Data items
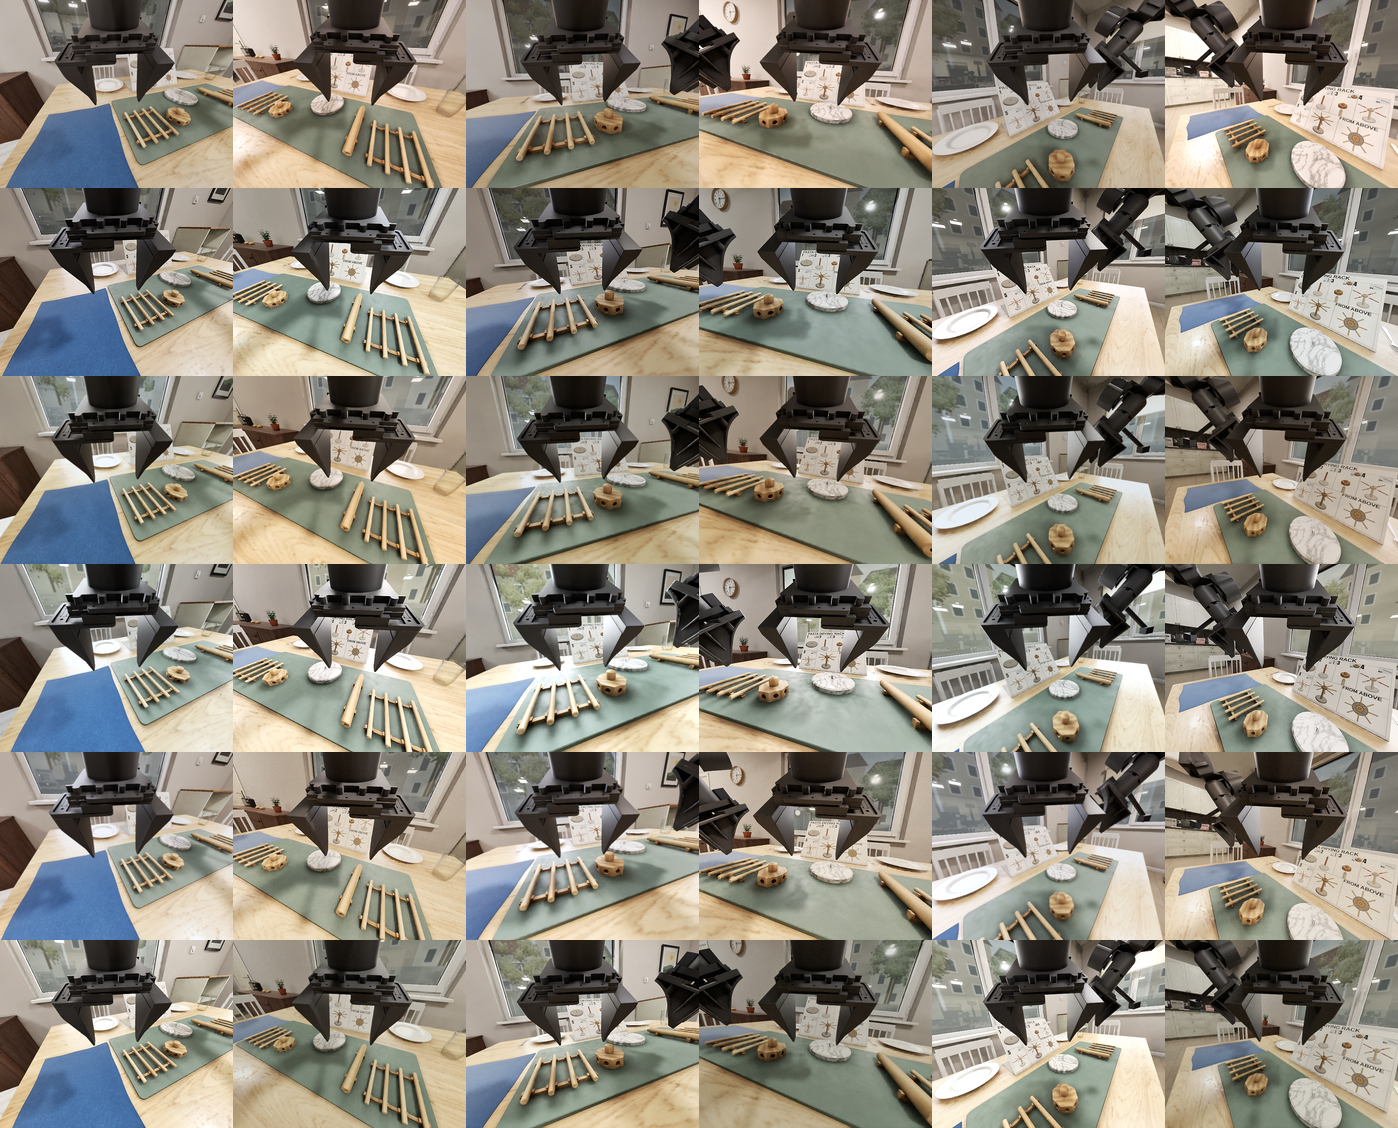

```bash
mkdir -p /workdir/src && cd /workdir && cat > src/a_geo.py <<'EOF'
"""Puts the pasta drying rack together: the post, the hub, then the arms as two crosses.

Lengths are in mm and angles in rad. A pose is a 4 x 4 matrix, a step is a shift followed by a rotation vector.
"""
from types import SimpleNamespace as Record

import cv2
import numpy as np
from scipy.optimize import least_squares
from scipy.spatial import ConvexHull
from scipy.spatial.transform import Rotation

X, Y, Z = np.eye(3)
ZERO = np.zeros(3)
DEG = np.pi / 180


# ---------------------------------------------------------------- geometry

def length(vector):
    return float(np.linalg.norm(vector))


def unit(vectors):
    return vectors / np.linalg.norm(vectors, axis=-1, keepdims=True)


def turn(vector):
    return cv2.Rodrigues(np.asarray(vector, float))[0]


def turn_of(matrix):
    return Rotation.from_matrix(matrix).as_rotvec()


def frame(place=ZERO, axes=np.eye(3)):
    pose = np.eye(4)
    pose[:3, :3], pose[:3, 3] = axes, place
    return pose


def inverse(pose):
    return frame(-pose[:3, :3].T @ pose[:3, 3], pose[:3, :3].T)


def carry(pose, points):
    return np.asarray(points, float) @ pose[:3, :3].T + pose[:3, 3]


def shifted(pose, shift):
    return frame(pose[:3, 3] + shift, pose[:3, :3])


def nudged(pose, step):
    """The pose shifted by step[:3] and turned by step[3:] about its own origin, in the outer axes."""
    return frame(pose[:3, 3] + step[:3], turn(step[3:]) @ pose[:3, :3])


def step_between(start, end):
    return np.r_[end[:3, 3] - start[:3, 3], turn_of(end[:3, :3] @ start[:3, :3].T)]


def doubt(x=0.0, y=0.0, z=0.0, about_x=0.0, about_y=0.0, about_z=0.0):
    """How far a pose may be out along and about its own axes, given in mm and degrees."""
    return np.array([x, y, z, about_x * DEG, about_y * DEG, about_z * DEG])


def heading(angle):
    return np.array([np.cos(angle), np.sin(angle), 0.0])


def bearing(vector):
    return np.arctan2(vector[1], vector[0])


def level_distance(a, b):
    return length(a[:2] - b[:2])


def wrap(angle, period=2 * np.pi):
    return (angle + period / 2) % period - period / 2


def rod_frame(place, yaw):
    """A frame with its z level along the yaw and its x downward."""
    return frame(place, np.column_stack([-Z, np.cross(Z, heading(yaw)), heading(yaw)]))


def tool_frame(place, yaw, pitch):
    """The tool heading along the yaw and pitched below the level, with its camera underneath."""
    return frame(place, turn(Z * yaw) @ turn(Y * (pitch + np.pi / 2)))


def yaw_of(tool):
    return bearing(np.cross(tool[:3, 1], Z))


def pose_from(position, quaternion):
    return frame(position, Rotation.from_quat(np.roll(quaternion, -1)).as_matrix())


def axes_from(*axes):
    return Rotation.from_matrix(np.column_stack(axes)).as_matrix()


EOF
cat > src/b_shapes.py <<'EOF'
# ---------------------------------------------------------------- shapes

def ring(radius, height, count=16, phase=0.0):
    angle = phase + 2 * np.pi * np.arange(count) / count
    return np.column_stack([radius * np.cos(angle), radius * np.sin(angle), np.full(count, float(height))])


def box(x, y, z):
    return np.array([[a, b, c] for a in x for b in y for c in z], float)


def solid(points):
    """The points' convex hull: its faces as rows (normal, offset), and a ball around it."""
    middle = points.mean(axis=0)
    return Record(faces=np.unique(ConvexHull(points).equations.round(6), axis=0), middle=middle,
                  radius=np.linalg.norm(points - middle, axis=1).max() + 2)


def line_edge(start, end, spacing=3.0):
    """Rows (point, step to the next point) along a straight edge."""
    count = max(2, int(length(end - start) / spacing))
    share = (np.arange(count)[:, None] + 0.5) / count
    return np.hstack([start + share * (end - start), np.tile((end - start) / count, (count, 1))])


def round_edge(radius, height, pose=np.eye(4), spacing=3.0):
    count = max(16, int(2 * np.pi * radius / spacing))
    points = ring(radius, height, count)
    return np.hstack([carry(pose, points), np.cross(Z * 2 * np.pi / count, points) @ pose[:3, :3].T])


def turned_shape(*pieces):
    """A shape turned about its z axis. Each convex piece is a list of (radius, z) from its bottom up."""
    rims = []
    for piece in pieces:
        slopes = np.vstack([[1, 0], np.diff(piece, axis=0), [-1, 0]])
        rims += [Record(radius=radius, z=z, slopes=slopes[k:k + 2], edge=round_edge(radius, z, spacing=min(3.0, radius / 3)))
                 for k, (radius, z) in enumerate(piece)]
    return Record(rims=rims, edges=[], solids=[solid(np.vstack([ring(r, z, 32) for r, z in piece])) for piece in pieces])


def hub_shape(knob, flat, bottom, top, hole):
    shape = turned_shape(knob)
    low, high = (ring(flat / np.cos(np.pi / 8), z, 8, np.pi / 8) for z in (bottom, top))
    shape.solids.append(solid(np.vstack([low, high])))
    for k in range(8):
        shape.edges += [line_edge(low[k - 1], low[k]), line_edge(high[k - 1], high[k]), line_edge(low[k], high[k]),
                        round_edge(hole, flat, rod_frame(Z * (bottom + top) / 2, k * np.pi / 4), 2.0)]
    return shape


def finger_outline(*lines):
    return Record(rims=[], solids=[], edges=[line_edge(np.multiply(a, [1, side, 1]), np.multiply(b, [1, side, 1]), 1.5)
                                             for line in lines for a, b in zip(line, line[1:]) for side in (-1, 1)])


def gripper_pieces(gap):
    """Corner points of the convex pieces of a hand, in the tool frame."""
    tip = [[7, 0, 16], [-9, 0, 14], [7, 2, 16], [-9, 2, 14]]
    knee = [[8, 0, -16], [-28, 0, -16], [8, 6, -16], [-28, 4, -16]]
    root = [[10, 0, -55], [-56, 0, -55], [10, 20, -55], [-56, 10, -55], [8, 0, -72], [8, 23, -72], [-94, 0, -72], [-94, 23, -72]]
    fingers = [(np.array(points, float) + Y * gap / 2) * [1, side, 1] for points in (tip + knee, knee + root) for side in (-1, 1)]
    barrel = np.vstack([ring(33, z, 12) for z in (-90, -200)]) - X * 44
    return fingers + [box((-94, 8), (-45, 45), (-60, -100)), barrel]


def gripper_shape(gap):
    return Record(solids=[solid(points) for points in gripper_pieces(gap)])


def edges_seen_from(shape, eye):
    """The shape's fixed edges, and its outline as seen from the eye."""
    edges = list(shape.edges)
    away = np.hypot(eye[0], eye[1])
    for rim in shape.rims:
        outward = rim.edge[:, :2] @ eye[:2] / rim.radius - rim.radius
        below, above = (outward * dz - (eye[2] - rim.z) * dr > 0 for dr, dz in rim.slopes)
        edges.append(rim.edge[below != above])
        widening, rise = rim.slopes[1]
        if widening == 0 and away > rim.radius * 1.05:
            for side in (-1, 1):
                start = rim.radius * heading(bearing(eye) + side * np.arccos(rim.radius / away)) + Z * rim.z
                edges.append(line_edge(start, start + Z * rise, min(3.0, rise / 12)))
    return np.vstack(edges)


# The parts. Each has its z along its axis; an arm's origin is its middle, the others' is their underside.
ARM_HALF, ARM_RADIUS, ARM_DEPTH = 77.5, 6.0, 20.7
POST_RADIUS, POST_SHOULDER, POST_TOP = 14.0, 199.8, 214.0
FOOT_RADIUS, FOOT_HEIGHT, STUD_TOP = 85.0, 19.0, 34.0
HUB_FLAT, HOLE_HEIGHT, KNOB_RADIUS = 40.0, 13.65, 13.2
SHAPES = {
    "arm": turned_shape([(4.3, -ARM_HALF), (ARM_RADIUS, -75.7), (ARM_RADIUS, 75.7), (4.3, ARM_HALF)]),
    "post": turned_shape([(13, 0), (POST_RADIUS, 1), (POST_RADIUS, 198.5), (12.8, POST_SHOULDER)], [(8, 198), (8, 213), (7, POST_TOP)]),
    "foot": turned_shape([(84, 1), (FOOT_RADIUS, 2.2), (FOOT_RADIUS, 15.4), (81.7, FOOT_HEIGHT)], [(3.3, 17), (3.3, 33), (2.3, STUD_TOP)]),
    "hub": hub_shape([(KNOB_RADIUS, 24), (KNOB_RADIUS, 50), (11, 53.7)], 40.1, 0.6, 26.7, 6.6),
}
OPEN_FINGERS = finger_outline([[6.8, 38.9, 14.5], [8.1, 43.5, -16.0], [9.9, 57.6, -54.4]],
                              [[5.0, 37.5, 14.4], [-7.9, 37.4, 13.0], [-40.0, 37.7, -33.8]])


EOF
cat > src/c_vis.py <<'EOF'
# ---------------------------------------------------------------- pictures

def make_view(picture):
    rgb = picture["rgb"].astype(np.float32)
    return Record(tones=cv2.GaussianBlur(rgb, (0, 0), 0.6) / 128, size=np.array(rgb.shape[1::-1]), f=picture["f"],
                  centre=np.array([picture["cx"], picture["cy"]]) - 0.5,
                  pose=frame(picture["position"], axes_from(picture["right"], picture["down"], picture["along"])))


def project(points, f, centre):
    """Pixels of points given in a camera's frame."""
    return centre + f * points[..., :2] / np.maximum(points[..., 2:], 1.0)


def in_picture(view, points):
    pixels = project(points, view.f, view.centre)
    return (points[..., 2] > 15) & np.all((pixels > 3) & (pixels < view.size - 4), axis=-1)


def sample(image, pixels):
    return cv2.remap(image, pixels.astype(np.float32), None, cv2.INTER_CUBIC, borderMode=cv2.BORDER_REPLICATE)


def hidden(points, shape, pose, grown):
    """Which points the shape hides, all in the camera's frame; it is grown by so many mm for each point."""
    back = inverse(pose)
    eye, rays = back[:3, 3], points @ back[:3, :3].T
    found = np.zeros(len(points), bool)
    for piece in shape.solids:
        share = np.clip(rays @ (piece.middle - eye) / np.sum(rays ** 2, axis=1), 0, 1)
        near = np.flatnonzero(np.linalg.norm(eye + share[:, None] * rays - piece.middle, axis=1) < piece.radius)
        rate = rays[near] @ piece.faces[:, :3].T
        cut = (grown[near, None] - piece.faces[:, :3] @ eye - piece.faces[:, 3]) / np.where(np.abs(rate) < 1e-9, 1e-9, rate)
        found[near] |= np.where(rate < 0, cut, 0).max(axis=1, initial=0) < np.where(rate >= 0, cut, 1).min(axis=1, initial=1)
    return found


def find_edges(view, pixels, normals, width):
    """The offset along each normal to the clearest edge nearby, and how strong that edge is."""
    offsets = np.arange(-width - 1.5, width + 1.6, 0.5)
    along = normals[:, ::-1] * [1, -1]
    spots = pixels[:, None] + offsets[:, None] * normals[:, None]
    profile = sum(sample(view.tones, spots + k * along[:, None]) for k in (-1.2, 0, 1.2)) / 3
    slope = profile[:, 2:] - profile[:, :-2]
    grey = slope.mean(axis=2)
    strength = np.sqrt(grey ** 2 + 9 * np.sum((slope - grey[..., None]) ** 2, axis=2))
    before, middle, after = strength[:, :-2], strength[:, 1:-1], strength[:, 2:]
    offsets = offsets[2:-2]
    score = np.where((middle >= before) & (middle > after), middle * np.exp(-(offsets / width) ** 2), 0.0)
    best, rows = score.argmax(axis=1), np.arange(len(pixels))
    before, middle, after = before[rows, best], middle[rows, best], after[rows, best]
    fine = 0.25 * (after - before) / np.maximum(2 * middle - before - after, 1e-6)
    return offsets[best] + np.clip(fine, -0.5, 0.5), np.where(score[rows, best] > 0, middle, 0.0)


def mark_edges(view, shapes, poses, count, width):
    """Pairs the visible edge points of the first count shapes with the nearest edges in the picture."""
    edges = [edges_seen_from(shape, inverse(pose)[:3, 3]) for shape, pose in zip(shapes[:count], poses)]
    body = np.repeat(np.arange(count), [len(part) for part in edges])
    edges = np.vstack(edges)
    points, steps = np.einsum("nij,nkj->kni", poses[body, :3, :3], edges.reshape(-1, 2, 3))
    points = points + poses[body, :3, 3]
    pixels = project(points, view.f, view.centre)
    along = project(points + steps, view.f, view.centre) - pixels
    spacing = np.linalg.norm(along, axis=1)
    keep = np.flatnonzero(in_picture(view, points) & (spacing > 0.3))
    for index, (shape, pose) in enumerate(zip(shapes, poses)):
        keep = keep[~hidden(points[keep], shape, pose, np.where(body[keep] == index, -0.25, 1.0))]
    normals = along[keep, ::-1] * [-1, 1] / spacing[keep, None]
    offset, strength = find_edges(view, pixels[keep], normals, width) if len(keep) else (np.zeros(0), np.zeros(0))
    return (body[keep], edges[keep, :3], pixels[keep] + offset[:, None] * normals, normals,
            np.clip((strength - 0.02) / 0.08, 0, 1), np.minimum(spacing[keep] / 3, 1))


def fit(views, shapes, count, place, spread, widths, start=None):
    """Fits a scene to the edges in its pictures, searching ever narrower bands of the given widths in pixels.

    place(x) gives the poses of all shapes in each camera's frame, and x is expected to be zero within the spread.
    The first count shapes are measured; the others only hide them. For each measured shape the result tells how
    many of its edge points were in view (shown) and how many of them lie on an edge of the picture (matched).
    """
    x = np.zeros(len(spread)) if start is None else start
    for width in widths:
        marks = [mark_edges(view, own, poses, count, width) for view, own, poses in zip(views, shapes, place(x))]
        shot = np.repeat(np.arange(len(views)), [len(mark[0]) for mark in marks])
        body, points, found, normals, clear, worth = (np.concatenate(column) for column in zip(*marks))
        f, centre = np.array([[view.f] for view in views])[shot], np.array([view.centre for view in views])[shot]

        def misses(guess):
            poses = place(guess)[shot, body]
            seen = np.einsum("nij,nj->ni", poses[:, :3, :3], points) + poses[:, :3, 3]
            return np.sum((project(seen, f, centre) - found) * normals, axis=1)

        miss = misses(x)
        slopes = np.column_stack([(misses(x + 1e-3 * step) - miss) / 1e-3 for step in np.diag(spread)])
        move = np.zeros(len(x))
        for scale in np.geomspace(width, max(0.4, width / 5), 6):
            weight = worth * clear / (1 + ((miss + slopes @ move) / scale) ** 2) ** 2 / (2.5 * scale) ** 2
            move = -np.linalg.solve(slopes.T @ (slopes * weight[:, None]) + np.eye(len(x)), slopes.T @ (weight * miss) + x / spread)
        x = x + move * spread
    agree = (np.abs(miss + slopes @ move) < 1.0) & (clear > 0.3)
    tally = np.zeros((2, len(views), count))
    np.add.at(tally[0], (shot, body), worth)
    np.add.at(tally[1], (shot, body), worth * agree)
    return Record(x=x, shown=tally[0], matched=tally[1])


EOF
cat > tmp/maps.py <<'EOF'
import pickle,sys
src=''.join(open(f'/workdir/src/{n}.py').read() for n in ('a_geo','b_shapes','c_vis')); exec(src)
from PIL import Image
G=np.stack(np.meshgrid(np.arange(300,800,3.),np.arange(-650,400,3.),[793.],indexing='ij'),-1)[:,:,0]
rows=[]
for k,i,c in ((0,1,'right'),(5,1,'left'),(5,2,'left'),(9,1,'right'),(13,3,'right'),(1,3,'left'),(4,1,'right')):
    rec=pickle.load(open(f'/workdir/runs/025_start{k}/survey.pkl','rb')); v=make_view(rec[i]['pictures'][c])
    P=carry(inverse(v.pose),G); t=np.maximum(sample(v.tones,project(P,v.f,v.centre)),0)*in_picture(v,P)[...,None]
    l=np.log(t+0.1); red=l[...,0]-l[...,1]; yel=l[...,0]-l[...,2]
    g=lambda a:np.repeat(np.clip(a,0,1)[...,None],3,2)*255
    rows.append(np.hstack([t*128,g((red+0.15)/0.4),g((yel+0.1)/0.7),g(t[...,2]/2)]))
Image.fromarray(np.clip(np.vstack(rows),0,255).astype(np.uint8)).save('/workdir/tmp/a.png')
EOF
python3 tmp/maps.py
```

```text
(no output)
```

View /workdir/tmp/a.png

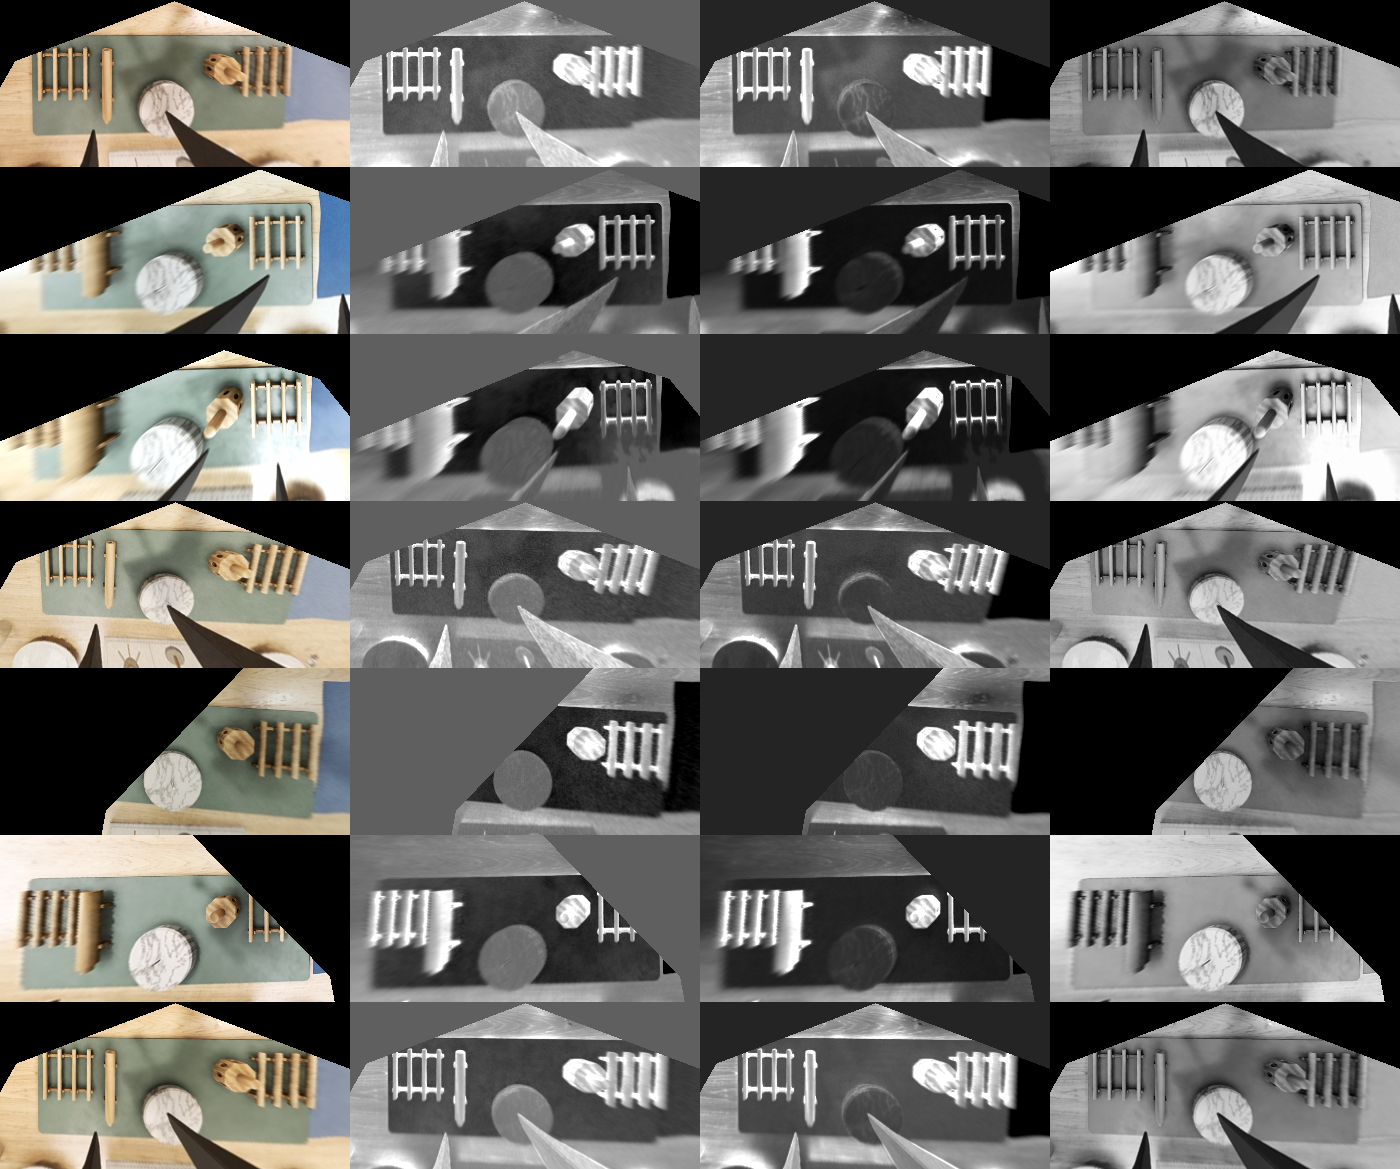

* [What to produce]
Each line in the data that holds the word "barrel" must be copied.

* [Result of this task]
    barrel = np.vstack([ring(33, z, 12) for z in (-90, -200)]) - X * 44
    return fingers + [box((-94, 8), (-45, 45), (-60, -100)), barrel]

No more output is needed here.